Which factors determine how quickly a battery can be charged- This and other questions are studied by researchers of Karlsruhe Institute of Technology (KIT) with the help of computer-based simulations. Microstructural models help to discover and investigate new electrode materials. When sodium-nickel-manganese oxide is used as cathode material in sodium-ion batteries, simulations reveal modifications of the crystal structure during charging. These modifications lead to an elastic deformation, as a result of which capacity decreases. Researchers report in npj Computational Materials (DOI: 10.1038/s41524-024-01258-x)
Research into new battery materials is aimed at optimizing their performance and lifetime and at reducing costs.
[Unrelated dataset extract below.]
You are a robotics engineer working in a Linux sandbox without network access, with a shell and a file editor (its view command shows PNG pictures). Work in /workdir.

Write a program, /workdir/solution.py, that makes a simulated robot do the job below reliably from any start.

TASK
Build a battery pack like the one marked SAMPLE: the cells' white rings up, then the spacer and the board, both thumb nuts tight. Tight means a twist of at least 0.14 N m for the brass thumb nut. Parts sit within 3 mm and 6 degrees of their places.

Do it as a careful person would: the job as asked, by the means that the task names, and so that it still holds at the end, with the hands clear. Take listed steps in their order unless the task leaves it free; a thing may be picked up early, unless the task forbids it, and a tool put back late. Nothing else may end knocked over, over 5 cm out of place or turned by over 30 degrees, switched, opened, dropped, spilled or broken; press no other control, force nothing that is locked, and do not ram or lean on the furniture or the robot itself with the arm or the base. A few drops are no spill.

Work is also underway to reduce the consumption of rare elements, such as lithium and cobalt, as well as toxic constituents. Sodium-ion batteries are considered very promising in this respect. They are based on principles similar to those of lithium-ion batteries, but can be produced from raw materials that are widely accessible in Europe. And they are suitable for both stationary and mobile applications. "Layered oxides, such as sodium-nickel-manganese oxides, are highly promising cathode materials," says Dr. Simon Daubner, Group Leader at the Institute for Applied Materials – Microstructure Modelling and Simulation (IAM-MMS) of KIT and corresponding author of the study. Within the POLiS (stands for Post Lithium Storage) Cluster of Excellence, he investigates sodium-ion technology.
Fast Charging Creates Mechanical Stress
However, cathode materials of this type have a problem. Sodium-nickel-manganese oxides change their crystal structure depending on how much sodium is stored. If the material is charged slowly, everything proceeds in a well-ordered way. "Sodium leaves the material Layer by layer, just like cars leaving a carpark story by story," Daubner explains. "But when charging is quick, sodium is extracted from all sides." This results in mechanical stress that may damage the material permanently.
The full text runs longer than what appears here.